«IL FAUT ALLER VERS UNE DOMESTICATION DU DROIT INTERNATIONAL»
Malick Sall sert un cours magistral aux juges
Le ministre de la justice a procédé hier à l’ouverture de la deuxième session extraordinaire de formation en Droit international qui se tient à Dakar, du 9 au 12 mai, en présence du Procureur général près la Cour suprême, du bâtonnier de l’ordre des avocats, ainsi que des ambassadeurs de la république française et de la république d’Allemagne. Profitant de cette tribune, Me Malick Sall a invité les juges à aller vers une domestication du Droit international.
Le Sénégal a réalisé des prouesses en matière de reconnaissance du Droit international, à travers l’adhésion à divers conventions et traités en matière de Droits humains et de gouvernance. Cependant l’intégration dans certaines législations nationales des dispositions de la Déclaration universelle des droits de l’Homme marque, dans une certaine mesure, l’ambition de domestiquer lesdites conventions internationales et régionales.
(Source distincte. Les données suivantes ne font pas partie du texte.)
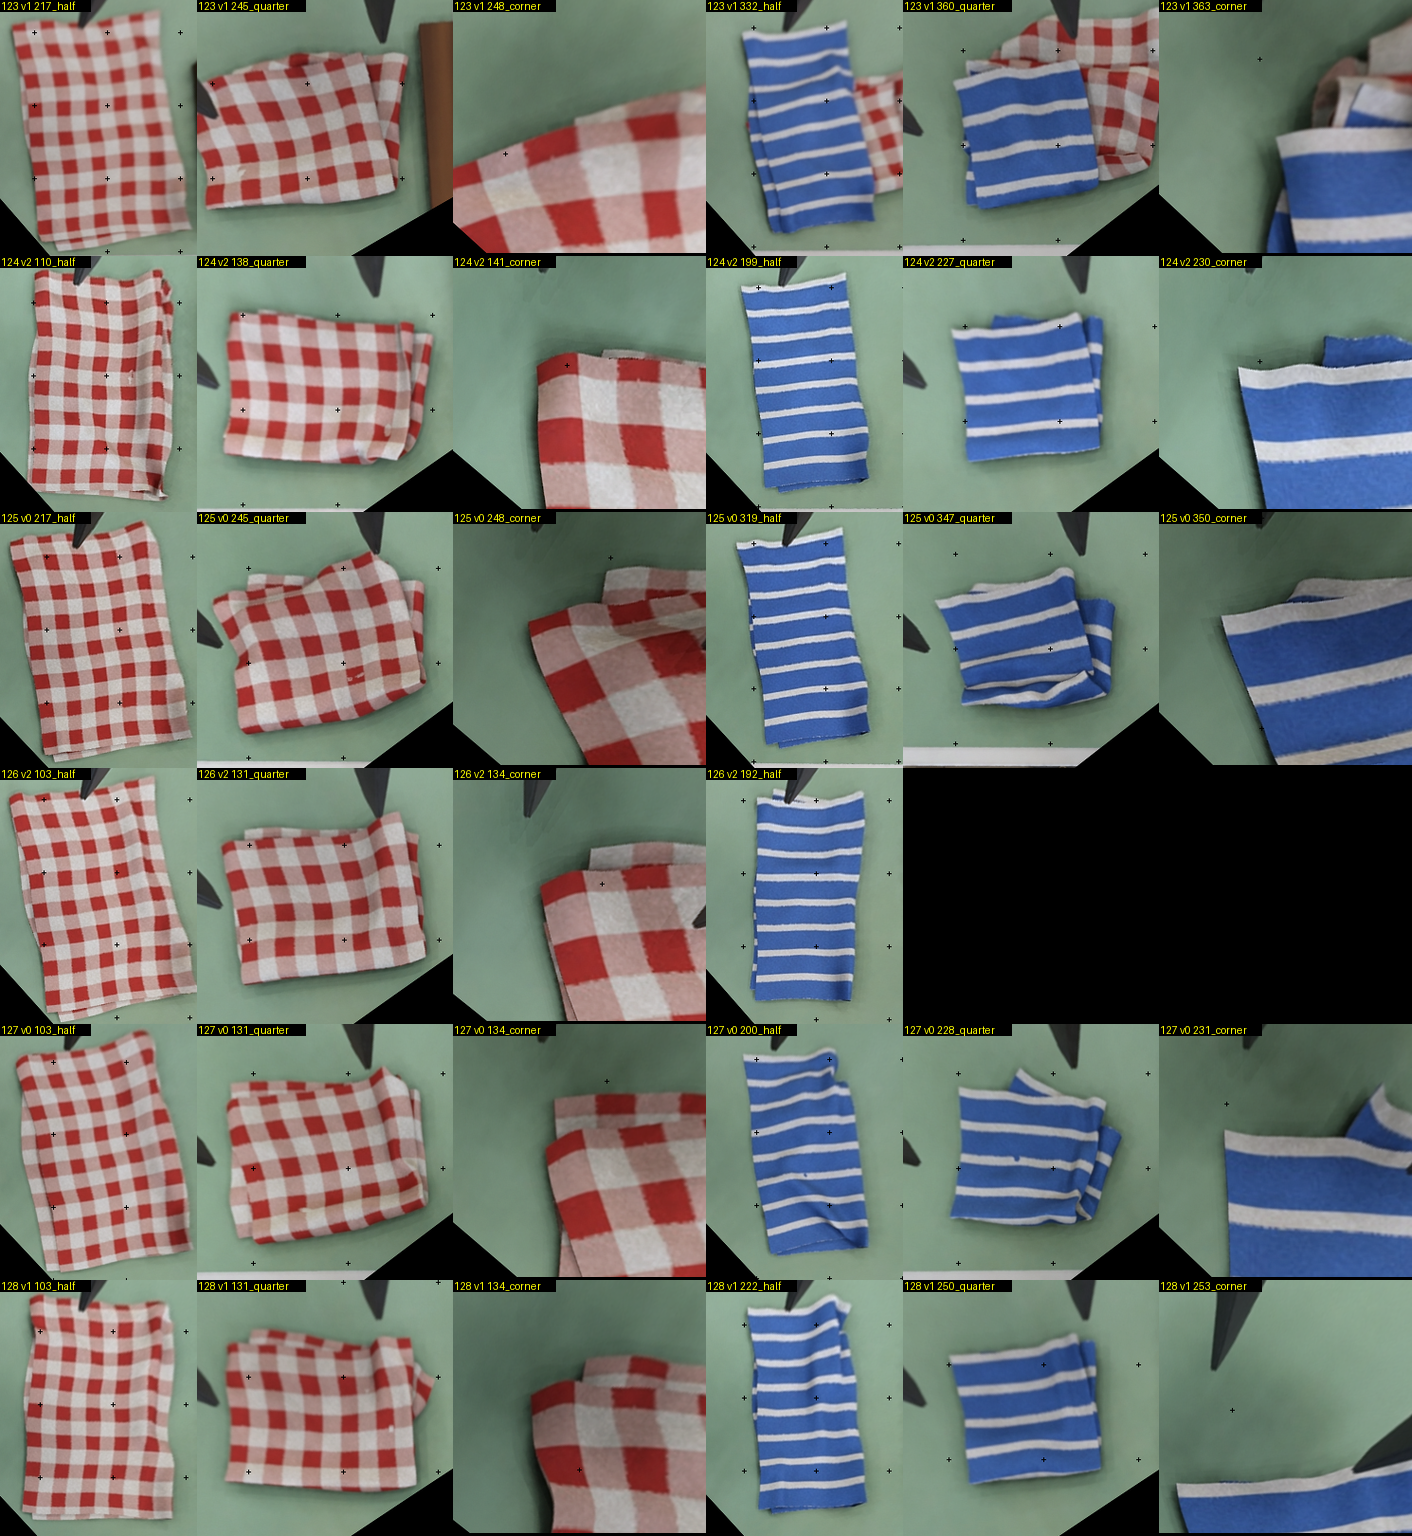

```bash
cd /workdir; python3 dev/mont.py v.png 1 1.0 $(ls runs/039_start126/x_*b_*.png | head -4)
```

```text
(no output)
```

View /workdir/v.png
Du moins, c’est la conviction du ministre de la justice qui en a fait le plaidoyer hier lors de la deuxième session extraordinaire de formation en Droit international.
Selon Me Malick Sall, les mécanismes de réception, n’étant pas les mêmes dans les différents ordres juridiques des Etats, doivent amener ces derniers à envisager la domestication des droits et conventions internationaux.
Dans la mesure où, renseigne-t-il, les disparités notées à ce niveau peuvent justifier, en partie, les difficultés voire les réticences apparues dans l’appropriation des instruments juridiques internationaux par les juges. D’où l’urgence pour lui de lancer le processus de domestication du Droit international. Laquelle domestication devrait favoriser, selon le garde des Sceaux, une forte adhésion aux instruments juridiques internationaux et inciter à y recourir davantage dans le règlement des litiges portant sur des matières régies par ces textes.
Toutefois, il alerte sur les risques liés au changement, notamment sur le travail des juges. « Il convient de faire remarquer que la nécessité d’effectuer des changements place le juge devant un dilemme délicat, puisque le changement peut parfois être préjudiciable à la sécurité, à la certitude et à la stabilité », rappelle-t-il au passage. Pour y parer, il invite les juges à concilier la nécessité du changement et la nécessité de stabilité, convaincu qu’une stabilité sans changement conduit à la dégénérescence, pis, à l’anarchie.
Rappelant en outre le rôle du juge, il révèle qu’il doit contribuer à faire coïncider les besoins de la société et le droit sans toutefois permettre au système juridique de dégénérer ou de basculer dans l’anarchie. « Le juge doit garantir la stabilité dans le changement ainsi que le changement dans la stabilité », précise Me Malick Sall. Cependant, le garde des Sceaux met en garde les juges contre la complexité du droit qui, rappelle-t-il, n'est pas seulement composé de logique ou de vécu, mais combine plutôt les deux. Revenant en outre sur la thématique retenue cette année, à savoir « la Justice et de l’Etat de droit », il renseigne que la notion d’Etat de droit est assimilée à un État dans lequel les normes juridiques sont hiérarchisées de telle sorte que sa puissance s’en trouve limitée.
A l’en croire, en dépit des trajectoires historiques spécifiques à chaque Etat et des contingences géographiques, les exigences de la mondialisation obligent désormais le juge à davantage se hisser au cœur des préoccupations de sa société. Autrement dit, il estime qu’il est de plus en plus demandé au juge et à l’institution judiciaire de jouer un rôle déterminant dans la refondation du contrat social entre les citoyens et les institutions supposées les servir.
Une extension du champ d’intervention du juge qui, de l’avis de Me Malick Sall, est dictée par une aspiration au passage d’un État légal à un Etat de droit garantissant les libertés fondamentales aux citoyens.